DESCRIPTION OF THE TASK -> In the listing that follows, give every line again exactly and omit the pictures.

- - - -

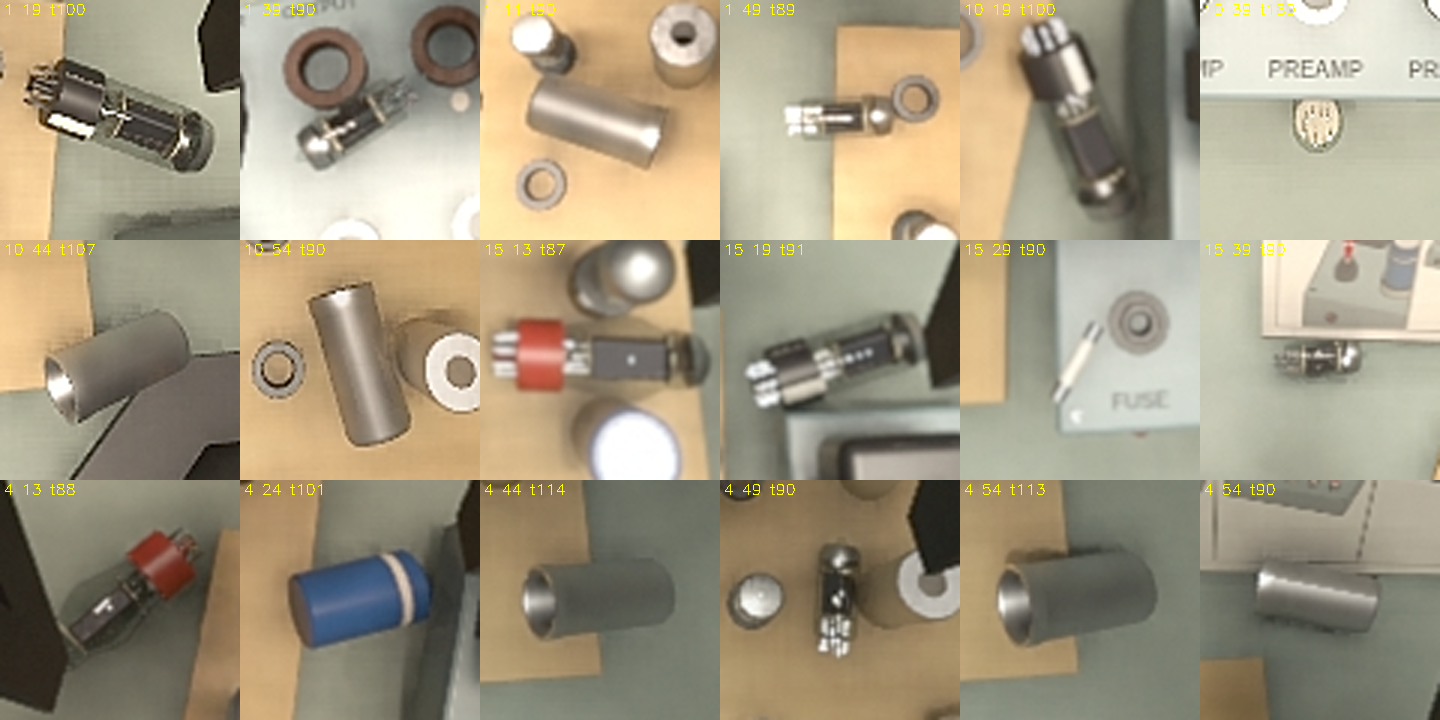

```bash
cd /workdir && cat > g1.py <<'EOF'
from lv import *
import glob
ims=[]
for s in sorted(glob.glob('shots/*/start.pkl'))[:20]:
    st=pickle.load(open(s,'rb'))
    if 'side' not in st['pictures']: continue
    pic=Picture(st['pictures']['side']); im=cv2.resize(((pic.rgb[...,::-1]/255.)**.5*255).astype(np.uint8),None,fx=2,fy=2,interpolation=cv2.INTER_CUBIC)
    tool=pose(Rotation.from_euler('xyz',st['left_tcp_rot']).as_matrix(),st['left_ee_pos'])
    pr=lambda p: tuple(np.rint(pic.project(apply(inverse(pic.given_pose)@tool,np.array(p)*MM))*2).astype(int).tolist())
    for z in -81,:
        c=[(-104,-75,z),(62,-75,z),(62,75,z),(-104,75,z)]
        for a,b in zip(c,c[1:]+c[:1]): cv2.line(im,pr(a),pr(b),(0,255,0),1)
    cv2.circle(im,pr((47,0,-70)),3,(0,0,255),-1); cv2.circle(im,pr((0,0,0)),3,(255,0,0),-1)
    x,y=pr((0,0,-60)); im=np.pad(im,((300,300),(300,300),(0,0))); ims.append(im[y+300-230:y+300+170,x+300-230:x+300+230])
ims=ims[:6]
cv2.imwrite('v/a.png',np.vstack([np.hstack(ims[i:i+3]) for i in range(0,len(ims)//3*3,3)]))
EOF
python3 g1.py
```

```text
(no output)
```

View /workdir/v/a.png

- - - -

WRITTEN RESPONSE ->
```bash
cd /workdir && cat > g1.py <<'EOF'
from lv import *
import glob
ims=[]
for s in sorted(glob.glob('shots/*/start.pkl'))[:20]:
    st=pickle.load(open(s,'rb'))
    if 'side' not in st['pictures']: continue
    pic=Picture(st['pictures']['side']); im=cv2.resize(((pic.rgb[...,::-1]/255.)**.5*255).astype(np.uint8),None,fx=2,fy=2,interpolation=cv2.INTER_CUBIC)
    tool=pose(Rotation.from_euler('xyz',st['left_tcp_rot']).as_matrix(),st['left_ee_pos'])
    pr=lambda p: tuple(np.rint(pic.project(apply(inverse(pic.given_pose)@tool,np.array(p)*MM))*2).astype(int).tolist())
    for z in -81,:
        c=[(-104,-75,z),(62,-75,z),(62,75,z),(-104,75,z)]
        for a,b in zip(c,c[1:]+c[:1]): cv2.line(im,pr(a),pr(b),(0,255,0),1)
    cv2.circle(im,pr((47,0,-70)),3,(0,0,255),-1); cv2.circle(im,pr((0,0,0)),3,(255,0,0),-1)
    x,y=pr((0,0,-60)); im=np.pad(im,((300,300),(300,300),(0,0))); ims.append(im[y+300-230:y+300+170,x+300-230:x+300+230])
ims=ims[:6]
cv2.imwrite('v/a.png',np.vstack([np.hstack(ims[i:i+3]) for i in range(0,len(ims)//3*3,3)]))
EOF
python3 g1.py
```

```text
(no output)
```

View /workdir/v/a.png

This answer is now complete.